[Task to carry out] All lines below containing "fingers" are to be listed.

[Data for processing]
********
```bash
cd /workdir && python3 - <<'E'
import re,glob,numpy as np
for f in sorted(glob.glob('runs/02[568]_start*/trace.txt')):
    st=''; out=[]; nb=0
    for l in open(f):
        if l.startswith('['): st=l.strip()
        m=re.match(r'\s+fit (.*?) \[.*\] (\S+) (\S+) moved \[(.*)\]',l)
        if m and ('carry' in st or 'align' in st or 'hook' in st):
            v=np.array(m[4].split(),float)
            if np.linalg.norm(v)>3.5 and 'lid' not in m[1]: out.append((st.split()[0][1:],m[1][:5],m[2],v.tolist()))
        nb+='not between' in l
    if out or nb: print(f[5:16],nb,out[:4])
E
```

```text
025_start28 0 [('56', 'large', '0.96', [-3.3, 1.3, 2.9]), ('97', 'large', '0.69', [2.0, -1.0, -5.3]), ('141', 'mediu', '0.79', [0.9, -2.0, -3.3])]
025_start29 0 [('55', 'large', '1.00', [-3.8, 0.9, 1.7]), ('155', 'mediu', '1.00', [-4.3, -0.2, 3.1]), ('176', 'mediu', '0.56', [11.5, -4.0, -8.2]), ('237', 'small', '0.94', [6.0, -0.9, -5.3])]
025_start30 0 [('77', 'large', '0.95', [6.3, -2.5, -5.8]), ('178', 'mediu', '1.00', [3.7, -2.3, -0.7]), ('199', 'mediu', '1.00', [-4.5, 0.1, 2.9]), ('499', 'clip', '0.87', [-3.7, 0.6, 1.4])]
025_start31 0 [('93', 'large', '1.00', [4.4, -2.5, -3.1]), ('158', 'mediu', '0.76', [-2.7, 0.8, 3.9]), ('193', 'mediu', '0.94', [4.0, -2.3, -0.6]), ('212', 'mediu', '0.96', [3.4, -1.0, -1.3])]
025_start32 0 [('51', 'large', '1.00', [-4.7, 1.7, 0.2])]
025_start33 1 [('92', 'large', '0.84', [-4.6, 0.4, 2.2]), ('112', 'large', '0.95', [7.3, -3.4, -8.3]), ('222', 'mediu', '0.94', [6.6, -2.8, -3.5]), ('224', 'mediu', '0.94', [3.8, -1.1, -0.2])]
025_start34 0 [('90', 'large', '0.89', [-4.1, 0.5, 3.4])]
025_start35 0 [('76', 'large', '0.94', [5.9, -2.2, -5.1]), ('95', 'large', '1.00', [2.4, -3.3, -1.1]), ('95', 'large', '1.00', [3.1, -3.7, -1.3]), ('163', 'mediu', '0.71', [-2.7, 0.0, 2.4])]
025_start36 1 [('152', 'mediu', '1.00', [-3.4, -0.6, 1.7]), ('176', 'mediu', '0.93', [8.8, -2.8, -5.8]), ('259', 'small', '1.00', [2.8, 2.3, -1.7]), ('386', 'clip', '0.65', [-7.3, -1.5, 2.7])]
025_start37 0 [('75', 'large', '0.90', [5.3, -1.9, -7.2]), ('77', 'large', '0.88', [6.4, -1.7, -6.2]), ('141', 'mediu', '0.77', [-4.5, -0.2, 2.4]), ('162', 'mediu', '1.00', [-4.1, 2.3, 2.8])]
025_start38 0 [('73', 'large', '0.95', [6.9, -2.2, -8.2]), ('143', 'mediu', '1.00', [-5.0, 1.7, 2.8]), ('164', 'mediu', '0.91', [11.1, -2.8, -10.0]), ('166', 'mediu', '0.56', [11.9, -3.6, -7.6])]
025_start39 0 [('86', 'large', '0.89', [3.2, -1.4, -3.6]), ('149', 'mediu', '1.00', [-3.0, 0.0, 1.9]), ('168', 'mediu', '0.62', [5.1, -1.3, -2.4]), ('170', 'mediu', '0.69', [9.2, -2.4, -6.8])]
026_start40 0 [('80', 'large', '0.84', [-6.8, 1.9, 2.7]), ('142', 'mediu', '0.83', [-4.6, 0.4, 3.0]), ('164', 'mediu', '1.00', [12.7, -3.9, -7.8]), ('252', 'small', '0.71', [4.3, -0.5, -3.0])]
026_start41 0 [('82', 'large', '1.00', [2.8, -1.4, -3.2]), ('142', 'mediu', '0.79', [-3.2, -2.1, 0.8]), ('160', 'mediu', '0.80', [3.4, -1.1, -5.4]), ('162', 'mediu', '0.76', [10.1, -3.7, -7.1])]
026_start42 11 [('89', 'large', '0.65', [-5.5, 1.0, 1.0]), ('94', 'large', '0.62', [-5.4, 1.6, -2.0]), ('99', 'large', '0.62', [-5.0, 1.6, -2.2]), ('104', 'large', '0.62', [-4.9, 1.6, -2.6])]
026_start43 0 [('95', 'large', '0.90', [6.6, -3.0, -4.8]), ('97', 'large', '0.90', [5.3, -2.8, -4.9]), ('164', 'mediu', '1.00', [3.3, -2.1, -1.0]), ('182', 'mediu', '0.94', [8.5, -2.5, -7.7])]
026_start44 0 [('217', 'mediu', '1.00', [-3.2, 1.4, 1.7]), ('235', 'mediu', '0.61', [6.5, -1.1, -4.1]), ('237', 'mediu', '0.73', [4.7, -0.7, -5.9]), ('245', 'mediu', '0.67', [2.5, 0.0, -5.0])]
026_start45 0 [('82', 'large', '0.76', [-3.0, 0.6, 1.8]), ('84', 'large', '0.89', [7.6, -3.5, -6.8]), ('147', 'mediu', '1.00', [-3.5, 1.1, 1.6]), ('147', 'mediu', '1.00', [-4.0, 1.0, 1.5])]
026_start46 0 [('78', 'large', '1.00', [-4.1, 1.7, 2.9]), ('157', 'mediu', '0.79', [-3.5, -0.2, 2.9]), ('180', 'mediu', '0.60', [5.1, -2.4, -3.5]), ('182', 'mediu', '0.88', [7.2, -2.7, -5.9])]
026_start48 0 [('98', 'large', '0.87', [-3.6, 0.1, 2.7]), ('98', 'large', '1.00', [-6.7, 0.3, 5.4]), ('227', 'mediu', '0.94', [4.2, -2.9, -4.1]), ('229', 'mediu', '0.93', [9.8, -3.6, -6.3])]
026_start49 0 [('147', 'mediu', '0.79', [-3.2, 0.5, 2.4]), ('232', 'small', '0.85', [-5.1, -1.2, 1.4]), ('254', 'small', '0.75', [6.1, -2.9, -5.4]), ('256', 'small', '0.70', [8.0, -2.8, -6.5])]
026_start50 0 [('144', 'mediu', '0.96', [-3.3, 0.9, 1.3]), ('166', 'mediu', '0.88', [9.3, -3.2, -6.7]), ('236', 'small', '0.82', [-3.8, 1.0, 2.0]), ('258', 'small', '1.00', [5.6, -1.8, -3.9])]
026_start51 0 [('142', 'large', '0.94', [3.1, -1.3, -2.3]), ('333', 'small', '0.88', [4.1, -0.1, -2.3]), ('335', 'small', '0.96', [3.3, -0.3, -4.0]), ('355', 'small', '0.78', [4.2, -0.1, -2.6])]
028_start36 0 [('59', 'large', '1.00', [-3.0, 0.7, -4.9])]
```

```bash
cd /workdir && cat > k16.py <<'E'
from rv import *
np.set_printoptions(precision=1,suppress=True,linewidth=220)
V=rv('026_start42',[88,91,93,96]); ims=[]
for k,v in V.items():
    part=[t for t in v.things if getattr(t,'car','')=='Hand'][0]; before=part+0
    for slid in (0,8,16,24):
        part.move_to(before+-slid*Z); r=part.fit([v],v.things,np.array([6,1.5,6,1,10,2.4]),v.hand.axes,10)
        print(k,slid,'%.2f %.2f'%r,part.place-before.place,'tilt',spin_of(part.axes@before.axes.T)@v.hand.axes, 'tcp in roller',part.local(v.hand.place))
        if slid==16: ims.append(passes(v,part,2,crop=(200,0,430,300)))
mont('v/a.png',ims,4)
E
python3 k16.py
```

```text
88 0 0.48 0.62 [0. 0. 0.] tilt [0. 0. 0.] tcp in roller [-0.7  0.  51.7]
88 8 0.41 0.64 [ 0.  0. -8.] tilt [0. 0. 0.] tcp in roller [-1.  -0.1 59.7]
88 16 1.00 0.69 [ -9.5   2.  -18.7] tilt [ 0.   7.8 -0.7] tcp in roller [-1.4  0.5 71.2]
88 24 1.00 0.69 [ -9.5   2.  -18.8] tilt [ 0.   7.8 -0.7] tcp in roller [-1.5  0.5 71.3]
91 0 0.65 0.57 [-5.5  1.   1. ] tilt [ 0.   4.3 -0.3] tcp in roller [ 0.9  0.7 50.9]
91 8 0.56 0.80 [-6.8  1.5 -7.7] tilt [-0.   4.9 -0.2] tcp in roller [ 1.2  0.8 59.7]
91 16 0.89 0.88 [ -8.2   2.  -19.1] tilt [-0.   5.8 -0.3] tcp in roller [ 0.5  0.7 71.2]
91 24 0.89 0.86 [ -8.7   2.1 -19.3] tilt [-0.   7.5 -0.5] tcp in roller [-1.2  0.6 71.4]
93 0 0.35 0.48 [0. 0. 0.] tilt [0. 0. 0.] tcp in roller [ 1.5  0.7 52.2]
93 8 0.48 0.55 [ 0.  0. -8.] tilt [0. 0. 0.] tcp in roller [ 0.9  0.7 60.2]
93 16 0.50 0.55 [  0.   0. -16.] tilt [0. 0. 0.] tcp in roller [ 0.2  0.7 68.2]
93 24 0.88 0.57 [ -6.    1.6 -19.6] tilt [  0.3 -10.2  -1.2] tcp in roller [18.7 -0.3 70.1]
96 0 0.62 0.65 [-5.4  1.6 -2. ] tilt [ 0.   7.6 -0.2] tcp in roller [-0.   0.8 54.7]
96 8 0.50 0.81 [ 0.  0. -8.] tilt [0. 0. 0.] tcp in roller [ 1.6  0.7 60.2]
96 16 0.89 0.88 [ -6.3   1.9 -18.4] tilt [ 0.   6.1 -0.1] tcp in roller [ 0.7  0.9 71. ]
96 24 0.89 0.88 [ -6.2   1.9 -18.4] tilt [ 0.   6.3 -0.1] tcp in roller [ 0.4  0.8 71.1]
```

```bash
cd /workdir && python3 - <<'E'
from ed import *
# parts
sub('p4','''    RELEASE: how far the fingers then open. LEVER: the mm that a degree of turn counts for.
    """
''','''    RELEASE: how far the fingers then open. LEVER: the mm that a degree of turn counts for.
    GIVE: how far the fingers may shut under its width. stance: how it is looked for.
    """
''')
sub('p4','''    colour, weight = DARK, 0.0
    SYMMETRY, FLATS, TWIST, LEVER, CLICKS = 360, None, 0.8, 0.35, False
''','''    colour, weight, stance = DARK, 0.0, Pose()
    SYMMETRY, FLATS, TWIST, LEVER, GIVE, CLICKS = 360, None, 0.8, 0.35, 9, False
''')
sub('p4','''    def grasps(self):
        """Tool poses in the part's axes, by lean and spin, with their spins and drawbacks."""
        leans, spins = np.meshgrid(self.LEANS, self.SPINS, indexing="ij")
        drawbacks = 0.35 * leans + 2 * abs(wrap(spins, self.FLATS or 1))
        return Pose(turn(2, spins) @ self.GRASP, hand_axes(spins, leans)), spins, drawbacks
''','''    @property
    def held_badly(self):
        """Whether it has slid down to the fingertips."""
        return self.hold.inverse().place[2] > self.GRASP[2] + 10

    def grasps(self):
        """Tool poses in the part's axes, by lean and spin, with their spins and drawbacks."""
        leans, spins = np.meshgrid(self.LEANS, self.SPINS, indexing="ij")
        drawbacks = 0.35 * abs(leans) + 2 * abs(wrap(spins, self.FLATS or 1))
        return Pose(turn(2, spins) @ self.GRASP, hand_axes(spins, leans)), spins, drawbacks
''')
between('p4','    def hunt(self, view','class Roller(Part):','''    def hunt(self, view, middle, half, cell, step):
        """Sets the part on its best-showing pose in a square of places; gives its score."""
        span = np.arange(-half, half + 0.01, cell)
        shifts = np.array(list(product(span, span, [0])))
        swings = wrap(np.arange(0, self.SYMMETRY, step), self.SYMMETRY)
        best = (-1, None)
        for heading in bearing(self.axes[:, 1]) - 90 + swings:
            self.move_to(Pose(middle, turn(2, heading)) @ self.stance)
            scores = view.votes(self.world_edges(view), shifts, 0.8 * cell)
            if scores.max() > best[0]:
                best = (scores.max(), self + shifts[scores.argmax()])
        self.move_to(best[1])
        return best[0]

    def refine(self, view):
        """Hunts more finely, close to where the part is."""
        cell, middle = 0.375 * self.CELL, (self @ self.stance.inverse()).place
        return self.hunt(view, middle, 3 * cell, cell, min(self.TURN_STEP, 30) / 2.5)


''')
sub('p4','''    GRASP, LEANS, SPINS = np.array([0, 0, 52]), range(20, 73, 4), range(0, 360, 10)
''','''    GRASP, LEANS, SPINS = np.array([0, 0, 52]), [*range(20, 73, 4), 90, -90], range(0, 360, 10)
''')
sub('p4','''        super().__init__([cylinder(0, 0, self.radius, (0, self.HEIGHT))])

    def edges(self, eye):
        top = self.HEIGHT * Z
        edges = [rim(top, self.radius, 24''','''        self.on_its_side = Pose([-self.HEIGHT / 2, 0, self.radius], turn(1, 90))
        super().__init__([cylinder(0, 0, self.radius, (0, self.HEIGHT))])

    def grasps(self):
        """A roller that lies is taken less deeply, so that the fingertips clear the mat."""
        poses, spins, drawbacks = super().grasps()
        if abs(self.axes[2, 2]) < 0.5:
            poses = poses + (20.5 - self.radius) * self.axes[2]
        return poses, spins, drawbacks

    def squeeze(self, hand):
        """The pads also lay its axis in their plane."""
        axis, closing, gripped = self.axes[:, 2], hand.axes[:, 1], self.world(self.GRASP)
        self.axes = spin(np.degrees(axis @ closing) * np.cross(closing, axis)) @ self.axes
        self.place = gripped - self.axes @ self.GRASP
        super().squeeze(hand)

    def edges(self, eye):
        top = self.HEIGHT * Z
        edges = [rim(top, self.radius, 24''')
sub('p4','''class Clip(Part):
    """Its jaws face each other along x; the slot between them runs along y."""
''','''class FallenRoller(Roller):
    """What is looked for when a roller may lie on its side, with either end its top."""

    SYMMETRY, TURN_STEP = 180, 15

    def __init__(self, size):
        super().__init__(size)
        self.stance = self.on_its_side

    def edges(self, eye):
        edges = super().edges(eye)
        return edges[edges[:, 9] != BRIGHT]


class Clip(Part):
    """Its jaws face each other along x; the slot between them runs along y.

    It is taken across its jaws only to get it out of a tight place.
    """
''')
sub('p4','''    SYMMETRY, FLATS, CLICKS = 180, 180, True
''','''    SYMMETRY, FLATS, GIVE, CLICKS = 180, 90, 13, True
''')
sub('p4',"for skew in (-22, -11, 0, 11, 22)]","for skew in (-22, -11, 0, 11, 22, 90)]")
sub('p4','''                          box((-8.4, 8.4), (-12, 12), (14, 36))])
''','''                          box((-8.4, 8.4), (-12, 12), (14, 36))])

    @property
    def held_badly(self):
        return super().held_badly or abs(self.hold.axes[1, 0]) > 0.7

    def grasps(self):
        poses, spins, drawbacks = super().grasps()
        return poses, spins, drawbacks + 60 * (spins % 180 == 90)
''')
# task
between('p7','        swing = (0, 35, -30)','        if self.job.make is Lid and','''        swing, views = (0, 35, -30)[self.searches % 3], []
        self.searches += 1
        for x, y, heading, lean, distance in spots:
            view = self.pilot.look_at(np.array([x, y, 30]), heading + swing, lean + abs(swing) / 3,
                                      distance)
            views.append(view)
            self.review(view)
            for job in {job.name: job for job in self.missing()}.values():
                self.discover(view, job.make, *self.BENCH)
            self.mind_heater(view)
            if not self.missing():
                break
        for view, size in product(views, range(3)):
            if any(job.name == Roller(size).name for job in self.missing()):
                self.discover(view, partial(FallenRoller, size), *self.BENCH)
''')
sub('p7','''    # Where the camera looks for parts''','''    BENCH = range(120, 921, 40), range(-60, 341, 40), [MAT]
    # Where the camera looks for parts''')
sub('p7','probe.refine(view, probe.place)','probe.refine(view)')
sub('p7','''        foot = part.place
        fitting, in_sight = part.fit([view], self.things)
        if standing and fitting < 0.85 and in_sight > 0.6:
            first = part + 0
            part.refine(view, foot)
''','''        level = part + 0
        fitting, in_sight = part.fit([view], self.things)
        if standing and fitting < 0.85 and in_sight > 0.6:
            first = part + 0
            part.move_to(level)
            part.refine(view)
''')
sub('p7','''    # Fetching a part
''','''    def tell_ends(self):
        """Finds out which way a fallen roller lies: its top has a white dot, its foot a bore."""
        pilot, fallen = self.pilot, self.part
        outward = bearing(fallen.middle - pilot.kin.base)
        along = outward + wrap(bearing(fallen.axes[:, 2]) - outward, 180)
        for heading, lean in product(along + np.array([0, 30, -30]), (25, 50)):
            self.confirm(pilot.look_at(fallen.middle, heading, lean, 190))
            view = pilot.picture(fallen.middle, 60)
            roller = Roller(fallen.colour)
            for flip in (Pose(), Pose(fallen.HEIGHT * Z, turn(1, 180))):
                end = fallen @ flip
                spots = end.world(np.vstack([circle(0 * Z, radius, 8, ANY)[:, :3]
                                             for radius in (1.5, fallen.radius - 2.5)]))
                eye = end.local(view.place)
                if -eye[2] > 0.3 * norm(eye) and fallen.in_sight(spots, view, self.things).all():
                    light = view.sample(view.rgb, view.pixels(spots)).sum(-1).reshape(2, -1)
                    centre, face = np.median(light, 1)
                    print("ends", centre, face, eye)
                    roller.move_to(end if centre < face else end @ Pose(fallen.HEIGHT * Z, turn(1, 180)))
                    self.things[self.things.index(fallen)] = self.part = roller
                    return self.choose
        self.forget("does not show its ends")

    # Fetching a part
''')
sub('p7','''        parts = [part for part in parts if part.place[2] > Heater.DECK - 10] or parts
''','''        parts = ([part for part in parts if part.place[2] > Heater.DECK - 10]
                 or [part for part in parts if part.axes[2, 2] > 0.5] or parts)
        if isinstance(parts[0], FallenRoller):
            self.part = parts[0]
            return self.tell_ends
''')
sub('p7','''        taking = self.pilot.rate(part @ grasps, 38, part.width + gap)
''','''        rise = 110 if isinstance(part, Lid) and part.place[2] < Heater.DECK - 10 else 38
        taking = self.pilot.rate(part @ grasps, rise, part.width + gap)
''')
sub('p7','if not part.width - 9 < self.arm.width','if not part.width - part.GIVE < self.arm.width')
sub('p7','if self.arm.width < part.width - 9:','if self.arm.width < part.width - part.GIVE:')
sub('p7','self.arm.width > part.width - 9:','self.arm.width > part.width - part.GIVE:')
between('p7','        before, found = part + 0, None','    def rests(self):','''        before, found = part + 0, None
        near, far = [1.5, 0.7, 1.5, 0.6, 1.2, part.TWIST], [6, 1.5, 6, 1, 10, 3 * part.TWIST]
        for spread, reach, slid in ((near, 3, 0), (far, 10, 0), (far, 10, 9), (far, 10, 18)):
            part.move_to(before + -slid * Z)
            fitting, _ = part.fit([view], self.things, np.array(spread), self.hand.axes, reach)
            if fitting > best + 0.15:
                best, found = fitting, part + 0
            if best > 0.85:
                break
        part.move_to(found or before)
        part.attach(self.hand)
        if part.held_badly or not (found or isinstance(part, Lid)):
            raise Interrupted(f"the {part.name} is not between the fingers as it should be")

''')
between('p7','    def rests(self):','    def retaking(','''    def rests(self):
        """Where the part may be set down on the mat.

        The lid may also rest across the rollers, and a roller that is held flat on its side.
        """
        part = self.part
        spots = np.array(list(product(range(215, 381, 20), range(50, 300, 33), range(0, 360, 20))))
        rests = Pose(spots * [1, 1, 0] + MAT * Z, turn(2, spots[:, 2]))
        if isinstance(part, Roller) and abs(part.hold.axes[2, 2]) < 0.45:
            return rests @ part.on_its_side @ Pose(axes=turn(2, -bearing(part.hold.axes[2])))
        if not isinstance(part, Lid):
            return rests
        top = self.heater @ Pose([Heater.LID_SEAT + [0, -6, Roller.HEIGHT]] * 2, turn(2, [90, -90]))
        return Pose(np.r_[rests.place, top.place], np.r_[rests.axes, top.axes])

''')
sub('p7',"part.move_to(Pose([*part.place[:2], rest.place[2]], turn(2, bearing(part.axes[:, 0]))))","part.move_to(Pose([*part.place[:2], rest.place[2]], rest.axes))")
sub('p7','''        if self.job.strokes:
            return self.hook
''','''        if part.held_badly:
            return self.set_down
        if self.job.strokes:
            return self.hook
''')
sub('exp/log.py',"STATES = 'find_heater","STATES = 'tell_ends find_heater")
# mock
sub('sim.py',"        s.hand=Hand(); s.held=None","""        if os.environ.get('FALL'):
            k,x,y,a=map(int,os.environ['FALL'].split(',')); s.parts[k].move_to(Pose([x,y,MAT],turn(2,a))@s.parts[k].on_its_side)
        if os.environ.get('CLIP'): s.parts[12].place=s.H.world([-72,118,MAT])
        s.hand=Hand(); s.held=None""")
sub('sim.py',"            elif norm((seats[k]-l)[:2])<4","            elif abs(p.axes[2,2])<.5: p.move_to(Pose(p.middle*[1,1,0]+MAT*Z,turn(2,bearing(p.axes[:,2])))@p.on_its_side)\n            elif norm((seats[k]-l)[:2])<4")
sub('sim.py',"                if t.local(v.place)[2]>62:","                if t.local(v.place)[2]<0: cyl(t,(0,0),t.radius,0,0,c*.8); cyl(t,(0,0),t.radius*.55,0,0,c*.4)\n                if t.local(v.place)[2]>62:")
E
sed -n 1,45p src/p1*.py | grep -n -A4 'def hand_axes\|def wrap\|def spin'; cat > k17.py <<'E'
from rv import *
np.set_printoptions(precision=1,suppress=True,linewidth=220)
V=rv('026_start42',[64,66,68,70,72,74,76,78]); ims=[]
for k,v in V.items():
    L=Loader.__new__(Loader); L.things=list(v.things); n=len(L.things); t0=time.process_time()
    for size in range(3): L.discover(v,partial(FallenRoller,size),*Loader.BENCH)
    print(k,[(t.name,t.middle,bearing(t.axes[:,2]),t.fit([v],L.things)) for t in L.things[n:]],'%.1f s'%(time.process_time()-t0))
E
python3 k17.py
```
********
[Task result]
sub('p4','''    RELEASE: how far the fingers then open. LEVER: the mm that a degree of turn counts for.
''','''    RELEASE: how far the fingers then open. LEVER: the mm that a degree of turn counts for.
    GIVE: how far the fingers may shut under its width. stance: how it is looked for.
            raise Interrupted(f"the {part.name} is not between the fingers as it should be")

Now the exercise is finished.